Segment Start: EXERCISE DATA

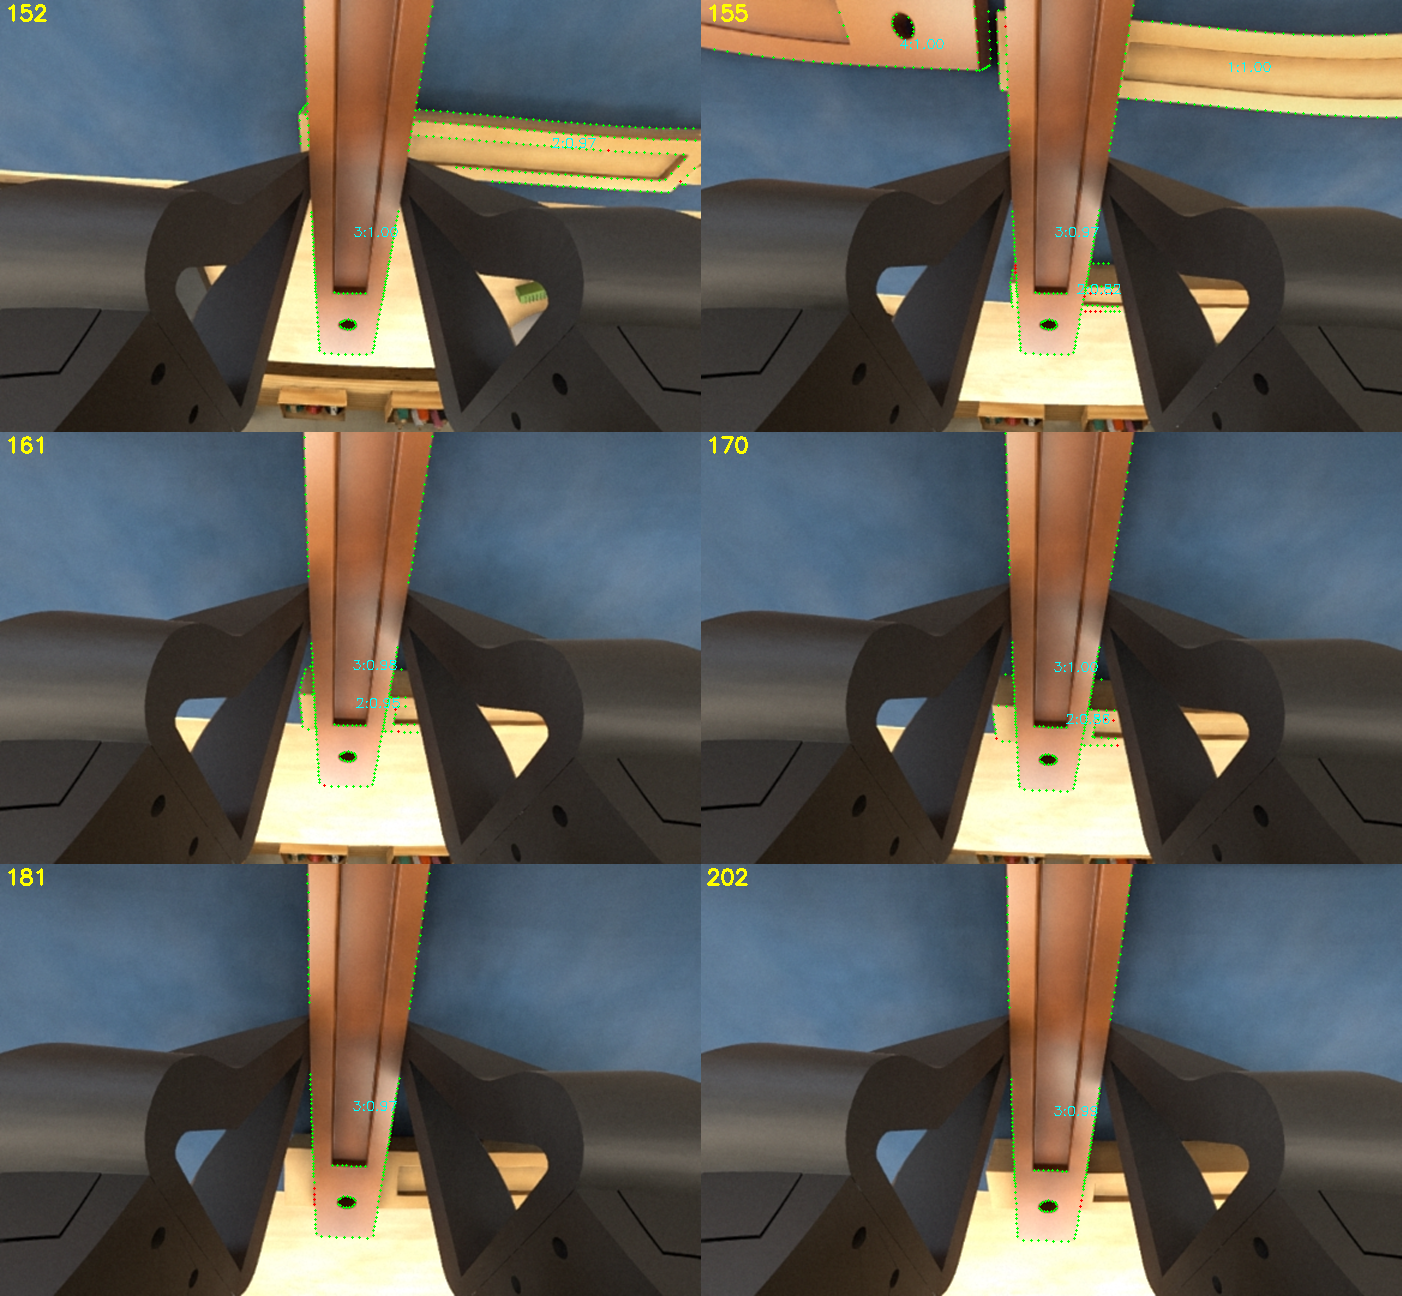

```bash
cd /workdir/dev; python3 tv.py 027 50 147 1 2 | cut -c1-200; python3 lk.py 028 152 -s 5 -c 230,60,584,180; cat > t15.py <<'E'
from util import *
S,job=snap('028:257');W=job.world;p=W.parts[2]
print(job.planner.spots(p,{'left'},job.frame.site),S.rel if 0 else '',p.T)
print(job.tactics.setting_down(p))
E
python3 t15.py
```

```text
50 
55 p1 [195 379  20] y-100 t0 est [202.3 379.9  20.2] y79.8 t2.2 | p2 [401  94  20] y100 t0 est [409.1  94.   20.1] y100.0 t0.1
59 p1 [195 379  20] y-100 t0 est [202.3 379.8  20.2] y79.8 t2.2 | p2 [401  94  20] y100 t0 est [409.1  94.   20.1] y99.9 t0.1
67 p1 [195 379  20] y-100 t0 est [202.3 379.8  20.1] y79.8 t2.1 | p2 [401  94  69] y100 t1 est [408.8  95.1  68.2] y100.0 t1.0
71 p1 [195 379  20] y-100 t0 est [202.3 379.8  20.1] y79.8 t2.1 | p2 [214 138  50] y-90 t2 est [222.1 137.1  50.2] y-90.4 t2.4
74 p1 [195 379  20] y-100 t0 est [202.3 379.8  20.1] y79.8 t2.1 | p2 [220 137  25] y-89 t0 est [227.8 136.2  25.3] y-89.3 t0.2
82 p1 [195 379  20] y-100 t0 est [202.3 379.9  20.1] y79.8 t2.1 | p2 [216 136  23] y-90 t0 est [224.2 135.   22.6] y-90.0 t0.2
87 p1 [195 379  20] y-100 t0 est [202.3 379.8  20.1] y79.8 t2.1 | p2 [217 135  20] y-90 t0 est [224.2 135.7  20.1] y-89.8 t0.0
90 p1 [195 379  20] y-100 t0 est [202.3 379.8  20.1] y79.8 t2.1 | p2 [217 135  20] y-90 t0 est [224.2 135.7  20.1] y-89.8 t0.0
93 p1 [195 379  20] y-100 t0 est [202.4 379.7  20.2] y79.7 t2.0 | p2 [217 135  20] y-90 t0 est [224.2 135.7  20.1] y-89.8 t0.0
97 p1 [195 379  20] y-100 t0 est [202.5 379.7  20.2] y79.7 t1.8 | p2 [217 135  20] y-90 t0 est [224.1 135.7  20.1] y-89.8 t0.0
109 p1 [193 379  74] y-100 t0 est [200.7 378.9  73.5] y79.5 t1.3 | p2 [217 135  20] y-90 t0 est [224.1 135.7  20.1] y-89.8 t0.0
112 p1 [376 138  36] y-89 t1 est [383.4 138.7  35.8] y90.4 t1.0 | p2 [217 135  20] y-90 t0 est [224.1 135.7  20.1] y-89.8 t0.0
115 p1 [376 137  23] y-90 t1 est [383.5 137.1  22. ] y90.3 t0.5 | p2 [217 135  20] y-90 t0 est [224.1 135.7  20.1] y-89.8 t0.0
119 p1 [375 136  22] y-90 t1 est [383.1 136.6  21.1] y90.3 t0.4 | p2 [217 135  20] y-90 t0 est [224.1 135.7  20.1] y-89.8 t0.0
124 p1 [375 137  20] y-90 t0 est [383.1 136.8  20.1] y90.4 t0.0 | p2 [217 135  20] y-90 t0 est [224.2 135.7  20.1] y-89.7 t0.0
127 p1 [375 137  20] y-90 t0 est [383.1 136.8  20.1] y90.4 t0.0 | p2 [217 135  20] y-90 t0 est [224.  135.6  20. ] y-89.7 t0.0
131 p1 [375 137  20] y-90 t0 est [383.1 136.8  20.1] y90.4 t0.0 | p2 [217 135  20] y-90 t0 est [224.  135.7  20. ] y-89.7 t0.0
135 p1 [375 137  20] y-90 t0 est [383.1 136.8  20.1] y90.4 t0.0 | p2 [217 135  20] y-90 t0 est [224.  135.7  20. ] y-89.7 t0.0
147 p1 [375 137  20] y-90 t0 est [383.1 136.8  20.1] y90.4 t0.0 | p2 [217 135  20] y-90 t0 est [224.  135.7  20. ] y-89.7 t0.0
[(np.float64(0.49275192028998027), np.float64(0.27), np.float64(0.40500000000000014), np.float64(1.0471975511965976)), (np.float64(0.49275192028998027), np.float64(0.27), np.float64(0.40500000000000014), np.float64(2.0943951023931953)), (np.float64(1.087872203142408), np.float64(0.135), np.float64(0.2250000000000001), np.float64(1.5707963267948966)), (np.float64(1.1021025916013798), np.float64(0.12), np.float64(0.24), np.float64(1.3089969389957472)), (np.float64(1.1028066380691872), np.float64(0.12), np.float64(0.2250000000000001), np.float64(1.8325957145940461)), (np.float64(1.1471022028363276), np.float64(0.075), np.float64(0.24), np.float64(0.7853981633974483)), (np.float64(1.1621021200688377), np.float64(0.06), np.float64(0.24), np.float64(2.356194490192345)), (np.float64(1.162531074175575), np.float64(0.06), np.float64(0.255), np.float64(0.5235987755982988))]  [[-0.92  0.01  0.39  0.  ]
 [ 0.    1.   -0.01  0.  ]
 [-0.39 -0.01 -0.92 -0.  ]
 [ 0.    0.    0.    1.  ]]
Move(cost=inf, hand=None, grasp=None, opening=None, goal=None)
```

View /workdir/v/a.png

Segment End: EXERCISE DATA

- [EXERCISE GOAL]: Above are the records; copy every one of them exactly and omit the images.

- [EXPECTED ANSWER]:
```bash
cd /workdir/dev; python3 tv.py 027 50 147 1 2 | cut -c1-200; python3 lk.py 028 152 -s 5 -c 230,60,584,180; cat > t15.py <<'E'
from util import *
S,job=snap('028:257');W=job.world;p=W.parts[2]
print(job.planner.spots(p,{'left'},job.frame.site),S.rel if 0 else '',p.T)
print(job.tactics.setting_down(p))
E
python3 t15.py
```

```text
50 
55 p1 [195 379  20] y-100 t0 est [202.3 379.9  20.2] y79.8 t2.2 | p2 [401  94  20] y100 t0 est [409.1  94.   20.1] y100.0 t0.1
59 p1 [195 379  20] y-100 t0 est [202.3 379.8  20.2] y79.8 t2.2 | p2 [401  94  20] y100 t0 est [409.1  94.   20.1] y99.9 t0.1
67 p1 [195 379  20] y-100 t0 est [202.3 379.8  20.1] y79.8 t2.1 | p2 [401  94  69] y100 t1 est [408.8  95.1  68.2] y100.0 t1.0
71 p1 [195 379  20] y-100 t0 est [202.3 379.8  20.1] y79.8 t2.1 | p2 [214 138  50] y-90 t2 est [222.1 137.1  50.2] y-90.4 t2.4
74 p1 [195 379  20] y-100 t0 est [202.3 379.8  20.1] y79.8 t2.1 | p2 [220 137  25] y-89 t0 est [227.8 136.2  25.3] y-89.3 t0.2
82 p1 [195 379  20] y-100 t0 est [202.3 379.9  20.1] y79.8 t2.1 | p2 [216 136  23] y-90 t0 est [224.2 135.   22.6] y-90.0 t0.2
87 p1 [195 379  20] y-100 t0 est [202.3 379.8  20.1] y79.8 t2.1 | p2 [217 135  20] y-90 t0 est [224.2 135.7  20.1] y-89.8 t0.0
90 p1 [195 379  20] y-100 t0 est [202.3 379.8  20.1] y79.8 t2.1 | p2 [217 135  20] y-90 t0 est [224.2 135.7  20.1] y-89.8 t0.0
93 p1 [195 379  20] y-100 t0 est [202.4 379.7  20.2] y79.7 t2.0 | p2 [217 135  20] y-90 t0 est [224.2 135.7  20.1] y-89.8 t0.0
97 p1 [195 379  20] y-100 t0 est [202.5 379.7  20.2] y79.7 t1.8 | p2 [217 135  20] y-90 t0 est [224.1 135.7  20.1] y-89.8 t0.0
109 p1 [193 379  74] y-100 t0 est [200.7 378.9  73.5] y79.5 t1.3 | p2 [217 135  20] y-90 t0 est [224.1 135.7  20.1] y-89.8 t0.0
112 p1 [376 138  36] y-89 t1 est [383.4 138.7  35.8] y90.4 t1.0 | p2 [217 135  20] y-90 t0 est [224.1 135.7  20.1] y-89.8 t0.0
115 p1 [376 137  23] y-90 t1 est [383.5 137.1  22. ] y90.3 t0.5 | p2 [217 135  20] y-90 t0 est [224.1 135.7  20.1] y-89.8 t0.0
119 p1 [375 136  22] y-90 t1 est [383.1 136.6  21.1] y90.3 t0.4 | p2 [217 135  20] y-90 t0 est [224.1 135.7  20.1] y-89.8 t0.0
124 p1 [375 137  20] y-90 t0 est [383.1 136.8  20.1] y90.4 t0.0 | p2 [217 135  20] y-90 t0 est [224.2 135.7  20.1] y-89.7 t0.0
127 p1 [375 137  20] y-90 t0 est [383.1 136.8  20.1] y90.4 t0.0 | p2 [217 135  20] y-90 t0 est [224.  135.6  20. ] y-89.7 t0.0
131 p1 [375 137  20] y-90 t0 est [383.1 136.8  20.1] y90.4 t0.0 | p2 [217 135  20] y-90 t0 est [224.  135.7  20. ] y-89.7 t0.0
135 p1 [375 137  20] y-90 t0 est [383.1 136.8  20.1] y90.4 t0.0 | p2 [217 135  20] y-90 t0 est [224.  135.7  20. ] y-89.7 t0.0
147 p1 [375 137  20] y-90 t0 est [383.1 136.8  20.1] y90.4 t0.0 | p2 [217 135  20] y-90 t0 est [224.  135.7  20. ] y-89.7 t0.0
[(np.float64(0.49275192028998027), np.float64(0.27), np.float64(0.40500000000000014), np.float64(1.0471975511965976)), (np.float64(0.49275192028998027), np.float64(0.27), np.float64(0.40500000000000014), np.float64(2.0943951023931953)), (np.float64(1.087872203142408), np.float64(0.135), np.float64(0.2250000000000001), np.float64(1.5707963267948966)), (np.float64(1.1021025916013798), np.float64(0.12), np.float64(0.24), np.float64(1.3089969389957472)), (np.float64(1.1028066380691872), np.float64(0.12), np.float64(0.2250000000000001), np.float64(1.8325957145940461)), (np.float64(1.1471022028363276), np.float64(0.075), np.float64(0.24), np.float64(0.7853981633974483)), (np.float64(1.1621021200688377), np.float64(0.06), np.float64(0.24), np.float64(2.356194490192345)), (np.float64(1.162531074175575), np.float64(0.06), np.float64(0.255), np.float64(0.5235987755982988))]  [[-0.92  0.01  0.39  0.  ]
 [ 0.    1.   -0.01  0.  ]
 [-0.39 -0.01 -0.92 -0.  ]
 [ 0.    0.    0.    1.  ]]
Move(cost=inf, hand=None, grasp=None, opening=None, goal=None)
```

View /workdir/v/a.png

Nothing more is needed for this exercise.